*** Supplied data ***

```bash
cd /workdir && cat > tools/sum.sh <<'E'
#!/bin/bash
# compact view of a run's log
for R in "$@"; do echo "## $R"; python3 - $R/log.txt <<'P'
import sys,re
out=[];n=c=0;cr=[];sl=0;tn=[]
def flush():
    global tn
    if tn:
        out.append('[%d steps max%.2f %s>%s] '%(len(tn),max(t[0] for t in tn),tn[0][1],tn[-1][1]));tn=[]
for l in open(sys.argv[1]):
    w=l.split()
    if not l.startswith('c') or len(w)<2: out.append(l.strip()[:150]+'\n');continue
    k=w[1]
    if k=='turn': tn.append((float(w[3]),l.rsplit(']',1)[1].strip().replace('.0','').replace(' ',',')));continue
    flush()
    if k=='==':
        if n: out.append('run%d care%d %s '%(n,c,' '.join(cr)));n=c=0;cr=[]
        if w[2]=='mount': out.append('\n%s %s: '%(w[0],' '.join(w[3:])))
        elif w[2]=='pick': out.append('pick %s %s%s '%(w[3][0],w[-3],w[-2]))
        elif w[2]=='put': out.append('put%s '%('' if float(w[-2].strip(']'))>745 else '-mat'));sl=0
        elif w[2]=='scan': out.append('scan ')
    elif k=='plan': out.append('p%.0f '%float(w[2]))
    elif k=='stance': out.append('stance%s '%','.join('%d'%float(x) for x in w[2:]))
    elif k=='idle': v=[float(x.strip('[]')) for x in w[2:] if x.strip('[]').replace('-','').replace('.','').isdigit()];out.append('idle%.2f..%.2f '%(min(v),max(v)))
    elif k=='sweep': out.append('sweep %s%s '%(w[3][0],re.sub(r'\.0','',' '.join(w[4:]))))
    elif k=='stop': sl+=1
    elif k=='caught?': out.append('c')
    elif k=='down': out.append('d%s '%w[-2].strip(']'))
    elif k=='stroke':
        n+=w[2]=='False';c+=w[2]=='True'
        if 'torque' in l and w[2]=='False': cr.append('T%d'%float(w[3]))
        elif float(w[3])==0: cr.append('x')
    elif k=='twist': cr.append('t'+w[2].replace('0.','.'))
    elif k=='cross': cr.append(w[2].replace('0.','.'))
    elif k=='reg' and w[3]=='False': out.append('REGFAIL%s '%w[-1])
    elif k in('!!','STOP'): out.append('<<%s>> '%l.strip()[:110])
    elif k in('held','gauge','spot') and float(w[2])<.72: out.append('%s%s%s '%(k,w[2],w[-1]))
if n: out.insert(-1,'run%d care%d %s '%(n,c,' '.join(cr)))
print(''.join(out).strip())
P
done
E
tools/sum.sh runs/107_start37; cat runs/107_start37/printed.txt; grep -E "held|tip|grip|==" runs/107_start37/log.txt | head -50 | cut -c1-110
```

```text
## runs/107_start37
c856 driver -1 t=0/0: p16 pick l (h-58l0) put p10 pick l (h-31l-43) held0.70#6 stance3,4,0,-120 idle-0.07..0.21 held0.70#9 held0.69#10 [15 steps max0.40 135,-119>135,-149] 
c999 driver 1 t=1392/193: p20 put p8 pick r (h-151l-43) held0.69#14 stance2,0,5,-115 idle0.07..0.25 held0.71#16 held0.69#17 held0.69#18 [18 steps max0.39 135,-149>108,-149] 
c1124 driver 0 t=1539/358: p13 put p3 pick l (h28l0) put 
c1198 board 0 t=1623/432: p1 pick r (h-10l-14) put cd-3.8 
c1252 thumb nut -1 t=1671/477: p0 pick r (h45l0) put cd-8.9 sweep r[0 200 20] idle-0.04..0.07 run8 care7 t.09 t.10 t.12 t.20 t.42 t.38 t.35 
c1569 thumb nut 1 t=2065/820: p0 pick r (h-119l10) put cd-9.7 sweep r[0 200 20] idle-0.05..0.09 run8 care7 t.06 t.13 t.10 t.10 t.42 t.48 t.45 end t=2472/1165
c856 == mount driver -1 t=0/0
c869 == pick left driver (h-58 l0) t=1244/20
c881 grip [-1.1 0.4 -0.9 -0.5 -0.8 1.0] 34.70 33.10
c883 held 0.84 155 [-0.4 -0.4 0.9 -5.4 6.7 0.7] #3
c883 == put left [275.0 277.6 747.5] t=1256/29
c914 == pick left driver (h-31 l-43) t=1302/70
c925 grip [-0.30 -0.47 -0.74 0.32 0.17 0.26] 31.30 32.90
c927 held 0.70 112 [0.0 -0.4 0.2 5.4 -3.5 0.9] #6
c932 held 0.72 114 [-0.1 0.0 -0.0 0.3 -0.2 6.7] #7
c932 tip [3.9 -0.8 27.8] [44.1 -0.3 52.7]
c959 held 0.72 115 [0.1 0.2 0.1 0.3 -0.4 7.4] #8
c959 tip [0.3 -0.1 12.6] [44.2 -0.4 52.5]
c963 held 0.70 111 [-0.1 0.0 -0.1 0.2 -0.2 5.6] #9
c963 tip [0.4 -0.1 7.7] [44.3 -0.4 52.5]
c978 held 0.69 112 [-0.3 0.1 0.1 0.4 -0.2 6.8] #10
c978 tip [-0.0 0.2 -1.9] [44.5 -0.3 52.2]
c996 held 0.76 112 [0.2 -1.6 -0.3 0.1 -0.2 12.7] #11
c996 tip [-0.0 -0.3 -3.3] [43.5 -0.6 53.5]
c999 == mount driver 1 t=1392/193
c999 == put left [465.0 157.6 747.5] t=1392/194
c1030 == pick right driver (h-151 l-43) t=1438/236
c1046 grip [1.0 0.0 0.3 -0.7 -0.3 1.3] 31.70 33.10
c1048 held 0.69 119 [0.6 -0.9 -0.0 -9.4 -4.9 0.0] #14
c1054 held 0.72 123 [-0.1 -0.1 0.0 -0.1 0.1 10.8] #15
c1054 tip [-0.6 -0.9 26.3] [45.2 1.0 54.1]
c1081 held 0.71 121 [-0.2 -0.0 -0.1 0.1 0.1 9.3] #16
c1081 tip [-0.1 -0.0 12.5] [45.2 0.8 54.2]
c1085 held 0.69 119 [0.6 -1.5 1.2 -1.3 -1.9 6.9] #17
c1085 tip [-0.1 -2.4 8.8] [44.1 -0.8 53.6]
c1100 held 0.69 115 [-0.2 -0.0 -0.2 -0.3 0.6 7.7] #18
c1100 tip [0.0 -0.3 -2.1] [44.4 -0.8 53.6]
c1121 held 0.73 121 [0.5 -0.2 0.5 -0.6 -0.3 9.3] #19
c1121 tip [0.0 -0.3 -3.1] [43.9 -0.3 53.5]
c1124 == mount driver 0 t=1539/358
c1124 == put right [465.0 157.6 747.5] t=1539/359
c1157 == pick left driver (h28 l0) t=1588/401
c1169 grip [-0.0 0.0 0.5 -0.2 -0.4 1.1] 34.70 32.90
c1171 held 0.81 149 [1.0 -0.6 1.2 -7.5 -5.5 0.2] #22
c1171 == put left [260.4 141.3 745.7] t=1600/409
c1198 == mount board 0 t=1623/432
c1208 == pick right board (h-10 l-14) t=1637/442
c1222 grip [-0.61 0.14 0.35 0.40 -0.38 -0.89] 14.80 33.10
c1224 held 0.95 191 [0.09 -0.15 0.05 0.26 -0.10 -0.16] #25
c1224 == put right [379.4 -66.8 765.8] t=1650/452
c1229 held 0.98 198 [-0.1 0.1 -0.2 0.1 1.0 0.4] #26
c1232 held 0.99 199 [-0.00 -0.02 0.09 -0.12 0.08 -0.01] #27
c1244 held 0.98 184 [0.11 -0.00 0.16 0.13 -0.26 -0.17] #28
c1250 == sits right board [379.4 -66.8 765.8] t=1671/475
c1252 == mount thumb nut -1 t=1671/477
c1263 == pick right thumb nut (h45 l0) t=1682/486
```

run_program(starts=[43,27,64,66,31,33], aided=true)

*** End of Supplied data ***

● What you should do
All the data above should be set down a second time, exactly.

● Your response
```bash
cd /workdir && cat > tools/sum.sh <<'E'
#!/bin/bash
# compact view of a run's log
for R in "$@"; do echo "## $R"; python3 - $R/log.txt <<'P'
import sys,re
out=[];n=c=0;cr=[];sl=0;tn=[]
def flush():
    global tn
    if tn:
        out.append('[%d steps max%.2f %s>%s] '%(len(tn),max(t[0] for t in tn),tn[0][1],tn[-1][1]));tn=[]
for l in open(sys.argv[1]):
    w=l.split()
    if not l.startswith('c') or len(w)<2: out.append(l.strip()[:150]+'\n');continue
    k=w[1]
    if k=='turn': tn.append((float(w[3]),l.rsplit(']',1)[1].strip().replace('.0','').replace(' ',',')));continue
    flush()
    if k=='==':
        if n: out.append('run%d care%d %s '%(n,c,' '.join(cr)));n=c=0;cr=[]
        if w[2]=='mount': out.append('\n%s %s: '%(w[0],' '.join(w[3:])))
        elif w[2]=='pick': out.append('pick %s %s%s '%(w[3][0],w[-3],w[-2]))
        elif w[2]=='put': out.append('put%s '%('' if float(w[-2].strip(']'))>745 else '-mat'));sl=0
        elif w[2]=='scan': out.append('scan ')
    elif k=='plan': out.append('p%.0f '%float(w[2]))
    elif k=='stance': out.append('stance%s '%','.join('%d'%float(x) for x in w[2:]))
    elif k=='idle': v=[float(x.strip('[]')) for x in w[2:] if x.strip('[]').replace('-','').replace('.','').isdigit()];out.append('idle%.2f..%.2f '%(min(v),max(v)))
    elif k=='sweep': out.append('sweep %s%s '%(w[3][0],re.sub(r'\.0','',' '.join(w[4:]))))
    elif k=='stop': sl+=1
    elif k=='caught?': out.append('c')
    elif k=='down': out.append('d%s '%w[-2].strip(']'))
    elif k=='stroke':
        n+=w[2]=='False';c+=w[2]=='True'
        if 'torque' in l and w[2]=='False': cr.append('T%d'%float(w[3]))
        elif float(w[3])==0: cr.append('x')
    elif k=='twist': cr.append('t'+w[2].replace('0.','.'))
    elif k=='cross': cr.append(w[2].replace('0.','.'))
    elif k=='reg' and w[3]=='False': out.append('REGFAIL%s '%w[-1])
    elif k in('!!','STOP'): out.append('<<%s>> '%l.strip()[:110])
    elif k in('held','gauge','spot') and float(w[2])<.72: out.append('%s%s%s '%(k,w[2],w[-1]))
if n: out.insert(-1,'run%d care%d %s '%(n,c,' '.join(cr)))
print(''.join(out).strip())
P
done
E
tools/sum.sh runs/107_start37; cat runs/107_start37/printed.txt; grep -E "held|tip|grip|==" runs/107_start37/log.txt | head -50 | cut -c1-110
```

```text
## runs/107_start37
c856 driver -1 t=0/0: p16 pick l (h-58l0) put p10 pick l (h-31l-43) held0.70#6 stance3,4,0,-120 idle-0.07..0.21 held0.70#9 held0.69#10 [15 steps max0.40 135,-119>135,-149] 
c999 driver 1 t=1392/193: p20 put p8 pick r (h-151l-43) held0.69#14 stance2,0,5,-115 idle0.07..0.25 held0.71#16 held0.69#17 held0.69#18 [18 steps max0.39 135,-149>108,-149] 
c1124 driver 0 t=1539/358: p13 put p3 pick l (h28l0) put 
c1198 board 0 t=1623/432: p1 pick r (h-10l-14) put cd-3.8 
c1252 thumb nut -1 t=1671/477: p0 pick r (h45l0) put cd-8.9 sweep r[0 200 20] idle-0.04..0.07 run8 care7 t.09 t.10 t.12 t.20 t.42 t.38 t.35 
c1569 thumb nut 1 t=2065/820: p0 pick r (h-119l10) put cd-9.7 sweep r[0 200 20] idle-0.05..0.09 run8 care7 t.06 t.13 t.10 t.10 t.42 t.48 t.45 end t=2472/1165
c856 == mount driver -1 t=0/0
c869 == pick left driver (h-58 l0) t=1244/20
c881 grip [-1.1 0.4 -0.9 -0.5 -0.8 1.0] 34.70 33.10
c883 held 0.84 155 [-0.4 -0.4 0.9 -5.4 6.7 0.7] #3
c883 == put left [275.0 277.6 747.5] t=1256/29
c914 == pick left driver (h-31 l-43) t=1302/70
c925 grip [-0.30 -0.47 -0.74 0.32 0.17 0.26] 31.30 32.90
c927 held 0.70 112 [0.0 -0.4 0.2 5.4 -3.5 0.9] #6
c932 held 0.72 114 [-0.1 0.0 -0.0 0.3 -0.2 6.7] #7
c932 tip [3.9 -0.8 27.8] [44.1 -0.3 52.7]
c959 held 0.72 115 [0.1 0.2 0.1 0.3 -0.4 7.4] #8
c959 tip [0.3 -0.1 12.6] [44.2 -0.4 52.5]
c963 held 0.70 111 [-0.1 0.0 -0.1 0.2 -0.2 5.6] #9
c963 tip [0.4 -0.1 7.7] [44.3 -0.4 52.5]
c978 held 0.69 112 [-0.3 0.1 0.1 0.4 -0.2 6.8] #10
c978 tip [-0.0 0.2 -1.9] [44.5 -0.3 52.2]
c996 held 0.76 112 [0.2 -1.6 -0.3 0.1 -0.2 12.7] #11
c996 tip [-0.0 -0.3 -3.3] [43.5 -0.6 53.5]
c999 == mount driver 1 t=1392/193
c999 == put left [465.0 157.6 747.5] t=1392/194
c1030 == pick right driver (h-151 l-43) t=1438/236
c1046 grip [1.0 0.0 0.3 -0.7 -0.3 1.3] 31.70 33.10
c1048 held 0.69 119 [0.6 -0.9 -0.0 -9.4 -4.9 0.0] #14
c1054 held 0.72 123 [-0.1 -0.1 0.0 -0.1 0.1 10.8] #15
c1054 tip [-0.6 -0.9 26.3] [45.2 1.0 54.1]
c1081 held 0.71 121 [-0.2 -0.0 -0.1 0.1 0.1 9.3] #16
c1081 tip [-0.1 -0.0 12.5] [45.2 0.8 54.2]
c1085 held 0.69 119 [0.6 -1.5 1.2 -1.3 -1.9 6.9] #17
c1085 tip [-0.1 -2.4 8.8] [44.1 -0.8 53.6]
c1100 held 0.69 115 [-0.2 -0.0 -0.2 -0.3 0.6 7.7] #18
c1100 tip [0.0 -0.3 -2.1] [44.4 -0.8 53.6]
c1121 held 0.73 121 [0.5 -0.2 0.5 -0.6 -0.3 9.3] #19
c1121 tip [0.0 -0.3 -3.1] [43.9 -0.3 53.5]
c1124 == mount driver 0 t=1539/358
c1124 == put right [465.0 157.6 747.5] t=1539/359
c1157 == pick left driver (h28 l0) t=1588/401
c1169 grip [-0.0 0.0 0.5 -0.2 -0.4 1.1] 34.70 32.90
c1171 held 0.81 149 [1.0 -0.6 1.2 -7.5 -5.5 0.2] #22
c1171 == put left [260.4 141.3 745.7] t=1600/409
c1198 == mount board 0 t=1623/432
c1208 == pick right board (h-10 l-14) t=1637/442
c1222 grip [-0.61 0.14 0.35 0.40 -0.38 -0.89] 14.80 33.10
c1224 held 0.95 191 [0.09 -0.15 0.05 0.26 -0.10 -0.16] #25
c1224 == put right [379.4 -66.8 765.8] t=1650/452
c1229 held 0.98 198 [-0.1 0.1 -0.2 0.1 1.0 0.4] #26
c1232 held 0.99 199 [-0.00 -0.02 0.09 -0.12 0.08 -0.01] #27
c1244 held 0.98 184 [0.11 -0.00 0.16 0.13 -0.26 -0.17] #28
c1250 == sits right board [379.4 -66.8 765.8] t=1671/475
c1252 == mount thumb nut -1 t=1671/477
c1263 == pick right thumb nut (h45 l0) t=1682/486
```

run_program(starts=[43,27,64,66,31,33], aided=true)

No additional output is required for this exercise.